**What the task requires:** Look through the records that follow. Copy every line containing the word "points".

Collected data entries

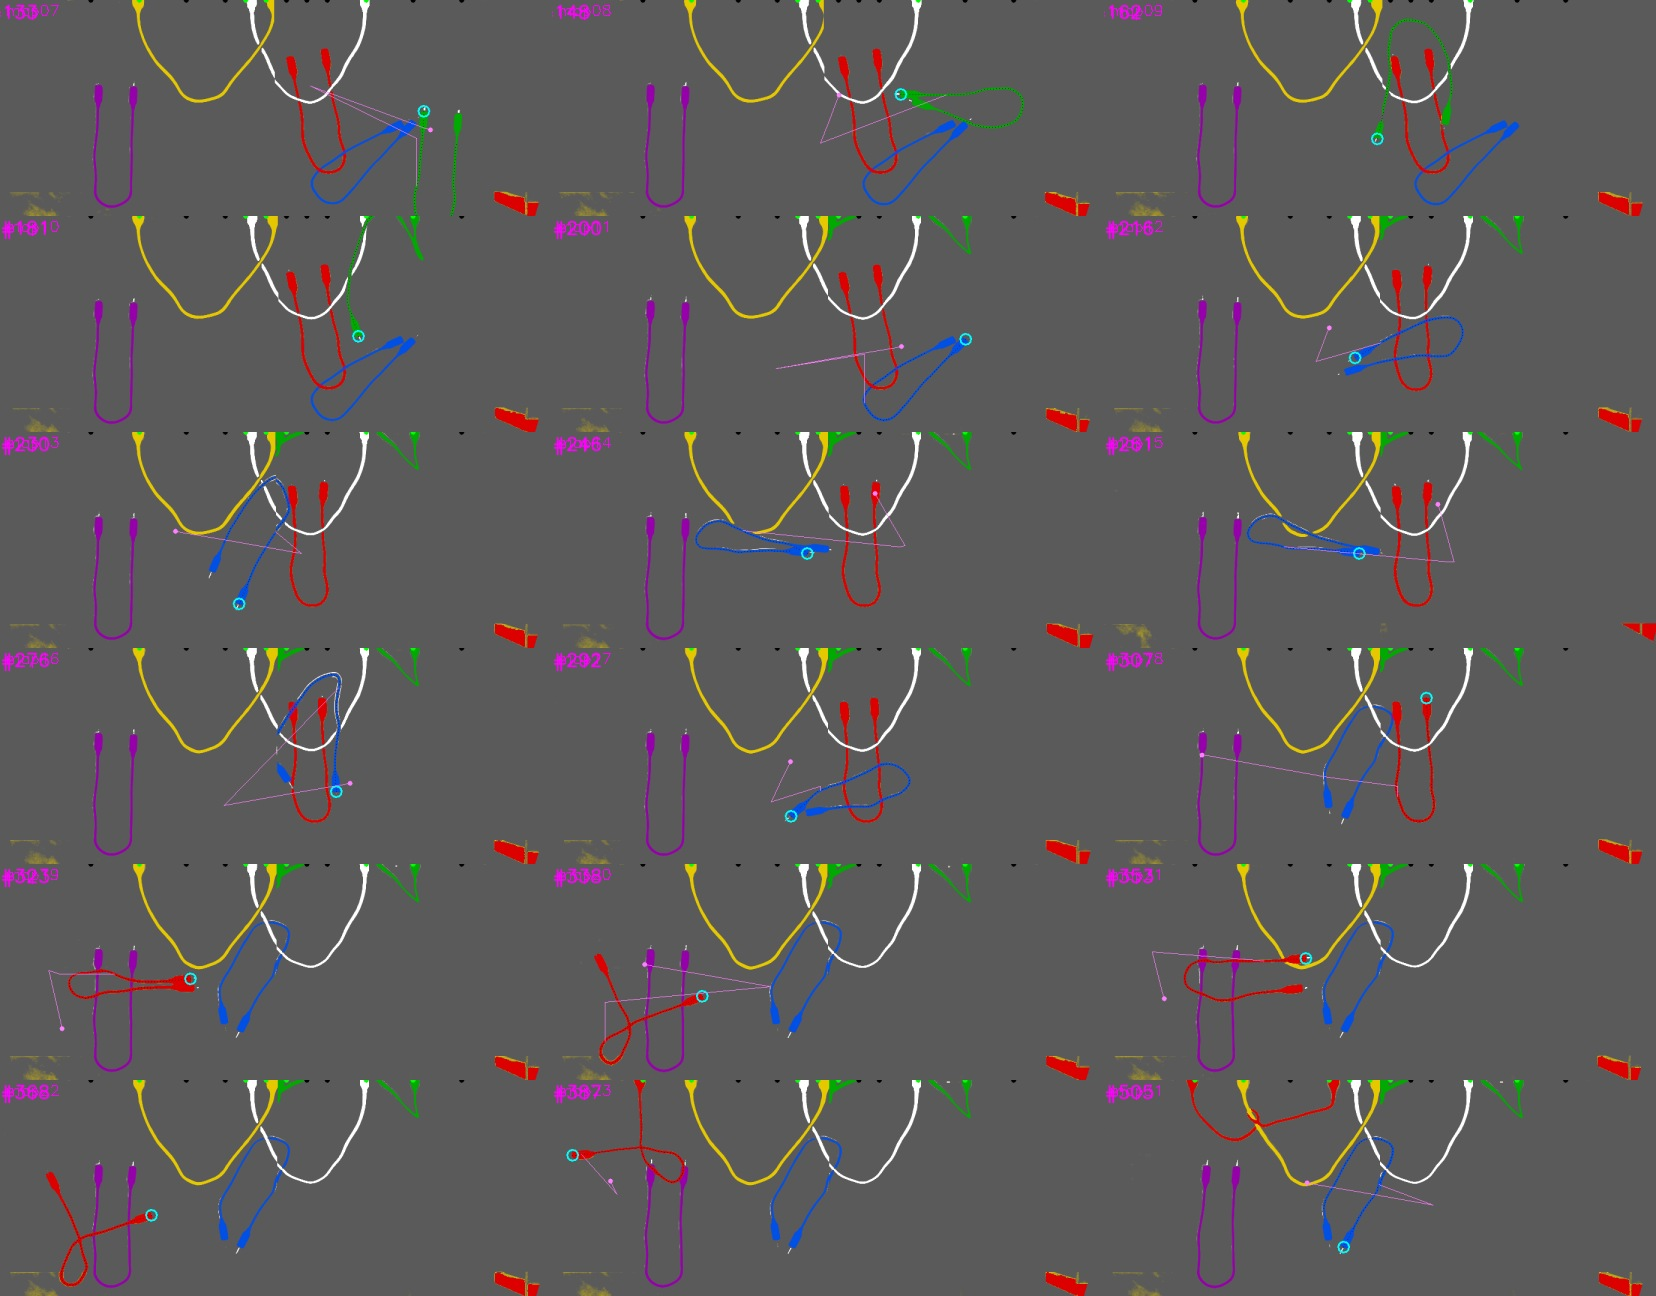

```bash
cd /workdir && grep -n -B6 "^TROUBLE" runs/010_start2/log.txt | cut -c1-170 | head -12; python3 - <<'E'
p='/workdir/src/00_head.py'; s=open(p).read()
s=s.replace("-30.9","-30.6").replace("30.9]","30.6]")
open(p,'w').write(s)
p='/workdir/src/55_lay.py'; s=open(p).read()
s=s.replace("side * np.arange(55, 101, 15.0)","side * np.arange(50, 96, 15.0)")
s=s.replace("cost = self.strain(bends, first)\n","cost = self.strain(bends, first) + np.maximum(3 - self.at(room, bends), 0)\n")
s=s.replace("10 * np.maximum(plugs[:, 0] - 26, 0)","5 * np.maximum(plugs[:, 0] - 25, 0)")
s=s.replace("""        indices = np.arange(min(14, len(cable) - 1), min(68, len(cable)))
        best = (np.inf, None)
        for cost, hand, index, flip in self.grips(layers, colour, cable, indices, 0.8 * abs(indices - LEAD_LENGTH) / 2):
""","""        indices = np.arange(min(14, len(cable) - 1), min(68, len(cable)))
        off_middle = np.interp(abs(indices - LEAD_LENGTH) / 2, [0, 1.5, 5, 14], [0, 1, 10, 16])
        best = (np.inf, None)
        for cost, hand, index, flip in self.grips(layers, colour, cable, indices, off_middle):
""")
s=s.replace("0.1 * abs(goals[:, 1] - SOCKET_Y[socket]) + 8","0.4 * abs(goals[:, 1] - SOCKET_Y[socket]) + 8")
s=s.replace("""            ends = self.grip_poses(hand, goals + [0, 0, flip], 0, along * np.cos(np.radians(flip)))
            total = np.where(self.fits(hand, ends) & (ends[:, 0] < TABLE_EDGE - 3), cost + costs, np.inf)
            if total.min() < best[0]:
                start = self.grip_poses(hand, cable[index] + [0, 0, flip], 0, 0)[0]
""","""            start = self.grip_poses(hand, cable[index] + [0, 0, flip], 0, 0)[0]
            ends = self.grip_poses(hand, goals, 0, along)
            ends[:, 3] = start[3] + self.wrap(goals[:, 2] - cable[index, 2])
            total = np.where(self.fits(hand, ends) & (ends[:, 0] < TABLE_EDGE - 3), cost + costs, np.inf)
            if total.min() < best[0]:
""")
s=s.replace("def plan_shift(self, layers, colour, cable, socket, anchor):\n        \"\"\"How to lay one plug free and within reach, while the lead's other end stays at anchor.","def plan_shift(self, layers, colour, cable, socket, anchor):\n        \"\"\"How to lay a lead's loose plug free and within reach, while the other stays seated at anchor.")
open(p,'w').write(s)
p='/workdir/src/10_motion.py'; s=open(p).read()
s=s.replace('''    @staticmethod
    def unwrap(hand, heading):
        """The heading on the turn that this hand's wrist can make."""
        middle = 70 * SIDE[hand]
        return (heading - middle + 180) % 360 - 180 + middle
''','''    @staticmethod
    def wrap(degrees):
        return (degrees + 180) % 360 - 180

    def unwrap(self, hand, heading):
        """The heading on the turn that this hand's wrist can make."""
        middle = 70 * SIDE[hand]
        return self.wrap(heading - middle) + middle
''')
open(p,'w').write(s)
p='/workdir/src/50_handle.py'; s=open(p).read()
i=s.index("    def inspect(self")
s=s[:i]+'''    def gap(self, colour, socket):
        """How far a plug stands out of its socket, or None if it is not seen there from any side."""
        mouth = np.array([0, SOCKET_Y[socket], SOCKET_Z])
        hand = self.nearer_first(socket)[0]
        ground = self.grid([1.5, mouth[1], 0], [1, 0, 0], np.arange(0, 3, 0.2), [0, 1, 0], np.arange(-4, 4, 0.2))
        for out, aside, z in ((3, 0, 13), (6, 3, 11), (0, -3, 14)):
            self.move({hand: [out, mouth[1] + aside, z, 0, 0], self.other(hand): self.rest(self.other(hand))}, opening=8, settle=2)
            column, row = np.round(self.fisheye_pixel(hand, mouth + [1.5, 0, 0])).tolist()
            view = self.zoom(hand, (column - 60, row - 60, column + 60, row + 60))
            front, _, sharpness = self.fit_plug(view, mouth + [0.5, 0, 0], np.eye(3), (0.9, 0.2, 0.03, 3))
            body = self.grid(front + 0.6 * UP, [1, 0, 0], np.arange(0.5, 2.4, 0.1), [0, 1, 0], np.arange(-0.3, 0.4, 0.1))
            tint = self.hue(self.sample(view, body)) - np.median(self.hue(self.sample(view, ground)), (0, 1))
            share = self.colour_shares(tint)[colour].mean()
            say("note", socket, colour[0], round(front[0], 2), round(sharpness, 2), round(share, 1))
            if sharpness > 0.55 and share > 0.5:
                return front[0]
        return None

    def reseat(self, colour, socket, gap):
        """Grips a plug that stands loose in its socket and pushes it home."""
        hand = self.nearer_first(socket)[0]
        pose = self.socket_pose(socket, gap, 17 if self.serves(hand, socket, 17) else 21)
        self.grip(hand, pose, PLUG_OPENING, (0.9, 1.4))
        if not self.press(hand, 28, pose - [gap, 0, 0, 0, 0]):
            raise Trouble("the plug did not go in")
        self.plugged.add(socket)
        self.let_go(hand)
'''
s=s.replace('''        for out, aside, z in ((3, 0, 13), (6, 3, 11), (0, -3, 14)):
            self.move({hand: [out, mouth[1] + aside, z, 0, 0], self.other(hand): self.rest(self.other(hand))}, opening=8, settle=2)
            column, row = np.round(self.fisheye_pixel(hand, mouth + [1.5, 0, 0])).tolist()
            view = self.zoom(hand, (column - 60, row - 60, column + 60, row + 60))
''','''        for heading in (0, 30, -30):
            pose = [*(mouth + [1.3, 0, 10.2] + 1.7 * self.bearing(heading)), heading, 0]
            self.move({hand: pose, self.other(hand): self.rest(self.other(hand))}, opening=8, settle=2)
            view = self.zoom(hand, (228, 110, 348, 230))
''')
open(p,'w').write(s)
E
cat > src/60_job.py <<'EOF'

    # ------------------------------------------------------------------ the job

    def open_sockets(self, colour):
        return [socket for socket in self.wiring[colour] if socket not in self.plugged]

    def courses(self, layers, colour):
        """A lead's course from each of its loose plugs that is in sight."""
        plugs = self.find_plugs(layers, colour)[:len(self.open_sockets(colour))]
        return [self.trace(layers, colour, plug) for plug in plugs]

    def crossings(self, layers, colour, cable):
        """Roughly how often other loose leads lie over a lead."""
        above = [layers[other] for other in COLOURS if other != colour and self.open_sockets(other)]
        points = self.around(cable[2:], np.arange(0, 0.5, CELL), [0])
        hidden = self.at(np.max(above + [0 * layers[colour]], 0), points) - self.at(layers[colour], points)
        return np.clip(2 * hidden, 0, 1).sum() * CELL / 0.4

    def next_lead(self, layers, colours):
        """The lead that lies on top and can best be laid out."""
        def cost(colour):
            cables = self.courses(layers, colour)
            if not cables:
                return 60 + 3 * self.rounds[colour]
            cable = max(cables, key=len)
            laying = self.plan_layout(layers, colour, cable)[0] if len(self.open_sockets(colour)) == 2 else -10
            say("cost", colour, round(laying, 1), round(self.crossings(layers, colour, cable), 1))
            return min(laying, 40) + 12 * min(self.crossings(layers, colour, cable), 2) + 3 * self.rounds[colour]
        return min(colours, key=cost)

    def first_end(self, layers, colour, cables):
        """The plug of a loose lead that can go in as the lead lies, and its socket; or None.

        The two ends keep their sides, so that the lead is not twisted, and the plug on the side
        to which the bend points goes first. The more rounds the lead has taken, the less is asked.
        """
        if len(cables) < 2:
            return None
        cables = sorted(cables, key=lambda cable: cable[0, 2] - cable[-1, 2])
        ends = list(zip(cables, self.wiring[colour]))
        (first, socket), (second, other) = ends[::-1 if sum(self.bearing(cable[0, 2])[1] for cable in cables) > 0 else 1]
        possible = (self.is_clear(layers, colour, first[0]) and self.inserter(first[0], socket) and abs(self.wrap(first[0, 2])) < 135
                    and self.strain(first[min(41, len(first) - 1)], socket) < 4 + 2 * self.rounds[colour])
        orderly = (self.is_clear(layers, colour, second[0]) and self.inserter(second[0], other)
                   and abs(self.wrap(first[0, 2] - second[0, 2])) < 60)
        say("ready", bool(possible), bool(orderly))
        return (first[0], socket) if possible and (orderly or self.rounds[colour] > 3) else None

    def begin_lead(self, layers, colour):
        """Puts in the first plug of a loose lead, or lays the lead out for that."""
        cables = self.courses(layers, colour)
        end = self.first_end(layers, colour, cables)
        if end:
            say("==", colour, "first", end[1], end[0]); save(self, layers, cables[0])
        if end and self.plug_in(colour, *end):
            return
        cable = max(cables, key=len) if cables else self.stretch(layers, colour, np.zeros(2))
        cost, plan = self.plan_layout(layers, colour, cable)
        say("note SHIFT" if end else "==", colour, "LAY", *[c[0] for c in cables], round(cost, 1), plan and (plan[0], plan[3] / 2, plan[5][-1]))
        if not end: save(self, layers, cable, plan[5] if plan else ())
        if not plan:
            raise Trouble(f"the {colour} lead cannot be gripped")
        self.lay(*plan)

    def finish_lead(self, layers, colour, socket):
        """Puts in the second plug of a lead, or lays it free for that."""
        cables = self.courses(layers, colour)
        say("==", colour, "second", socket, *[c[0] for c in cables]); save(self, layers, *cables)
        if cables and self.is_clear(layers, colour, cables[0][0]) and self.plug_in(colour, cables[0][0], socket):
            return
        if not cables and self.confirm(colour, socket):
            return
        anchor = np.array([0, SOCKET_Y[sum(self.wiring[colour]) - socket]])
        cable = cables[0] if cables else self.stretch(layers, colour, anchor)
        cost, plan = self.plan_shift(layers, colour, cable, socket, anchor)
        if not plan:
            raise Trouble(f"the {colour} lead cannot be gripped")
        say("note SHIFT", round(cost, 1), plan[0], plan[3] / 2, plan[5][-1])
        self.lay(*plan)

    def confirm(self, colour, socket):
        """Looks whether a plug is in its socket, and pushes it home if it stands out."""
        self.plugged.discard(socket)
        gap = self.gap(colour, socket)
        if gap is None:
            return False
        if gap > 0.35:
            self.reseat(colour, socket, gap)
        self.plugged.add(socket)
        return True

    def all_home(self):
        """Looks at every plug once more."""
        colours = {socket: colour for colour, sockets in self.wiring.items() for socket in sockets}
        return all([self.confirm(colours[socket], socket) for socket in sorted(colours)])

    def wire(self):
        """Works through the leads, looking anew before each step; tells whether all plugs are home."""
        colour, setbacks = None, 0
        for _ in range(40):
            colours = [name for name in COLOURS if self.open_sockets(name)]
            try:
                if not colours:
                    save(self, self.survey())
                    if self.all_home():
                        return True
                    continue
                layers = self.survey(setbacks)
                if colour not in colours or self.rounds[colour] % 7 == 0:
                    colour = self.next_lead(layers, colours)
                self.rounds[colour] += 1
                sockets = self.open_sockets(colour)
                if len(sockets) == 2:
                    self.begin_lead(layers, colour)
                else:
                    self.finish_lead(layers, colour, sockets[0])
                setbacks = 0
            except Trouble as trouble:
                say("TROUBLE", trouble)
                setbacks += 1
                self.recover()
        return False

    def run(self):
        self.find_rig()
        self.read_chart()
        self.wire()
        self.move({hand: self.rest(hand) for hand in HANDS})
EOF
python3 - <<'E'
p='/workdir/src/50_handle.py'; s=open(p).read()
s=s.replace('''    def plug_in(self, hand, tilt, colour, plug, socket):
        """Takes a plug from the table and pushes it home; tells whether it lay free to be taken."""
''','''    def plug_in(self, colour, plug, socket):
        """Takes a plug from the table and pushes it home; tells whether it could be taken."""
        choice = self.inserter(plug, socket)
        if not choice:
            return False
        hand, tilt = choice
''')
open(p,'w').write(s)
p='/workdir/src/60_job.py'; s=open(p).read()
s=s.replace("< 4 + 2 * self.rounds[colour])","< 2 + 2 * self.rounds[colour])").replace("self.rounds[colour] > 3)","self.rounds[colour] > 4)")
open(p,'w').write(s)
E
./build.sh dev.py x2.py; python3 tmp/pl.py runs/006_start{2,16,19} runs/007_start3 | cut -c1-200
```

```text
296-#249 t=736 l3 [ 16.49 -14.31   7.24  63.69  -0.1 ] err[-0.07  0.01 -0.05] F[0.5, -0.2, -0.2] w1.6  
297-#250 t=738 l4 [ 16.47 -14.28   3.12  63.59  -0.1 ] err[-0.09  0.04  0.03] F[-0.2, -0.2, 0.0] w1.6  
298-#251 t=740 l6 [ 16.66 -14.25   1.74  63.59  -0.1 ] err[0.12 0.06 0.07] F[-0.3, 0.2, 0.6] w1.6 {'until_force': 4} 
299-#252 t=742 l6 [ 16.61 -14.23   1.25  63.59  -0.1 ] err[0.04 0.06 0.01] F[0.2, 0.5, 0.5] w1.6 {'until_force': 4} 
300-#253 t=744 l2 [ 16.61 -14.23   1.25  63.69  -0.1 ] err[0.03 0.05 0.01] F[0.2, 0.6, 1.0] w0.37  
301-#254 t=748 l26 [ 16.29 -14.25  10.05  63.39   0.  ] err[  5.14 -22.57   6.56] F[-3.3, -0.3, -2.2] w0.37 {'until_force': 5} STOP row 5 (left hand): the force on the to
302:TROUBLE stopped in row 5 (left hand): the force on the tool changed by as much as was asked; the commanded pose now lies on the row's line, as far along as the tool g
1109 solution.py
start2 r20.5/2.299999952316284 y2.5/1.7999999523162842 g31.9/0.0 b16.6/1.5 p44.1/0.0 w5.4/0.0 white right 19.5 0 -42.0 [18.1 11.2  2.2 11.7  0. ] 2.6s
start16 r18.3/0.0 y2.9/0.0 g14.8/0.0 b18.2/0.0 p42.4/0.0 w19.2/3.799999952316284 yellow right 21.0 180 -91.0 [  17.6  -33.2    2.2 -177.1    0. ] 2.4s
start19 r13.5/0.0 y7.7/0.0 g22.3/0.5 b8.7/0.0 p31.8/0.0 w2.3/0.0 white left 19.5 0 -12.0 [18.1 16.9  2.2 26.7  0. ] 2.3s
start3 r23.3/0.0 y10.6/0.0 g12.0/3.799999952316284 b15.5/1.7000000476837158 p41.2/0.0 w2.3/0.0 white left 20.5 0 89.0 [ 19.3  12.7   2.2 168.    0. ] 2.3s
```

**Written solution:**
        points = self.around(cable[2:], np.arange(0, 0.5, CELL), [0])
        hidden = self.at(np.max(above + [0 * layers[colour]], 0), points) - self.at(layers[colour], points)
        to which the bend points goes first. The more rounds the lead has taken, the less is asked.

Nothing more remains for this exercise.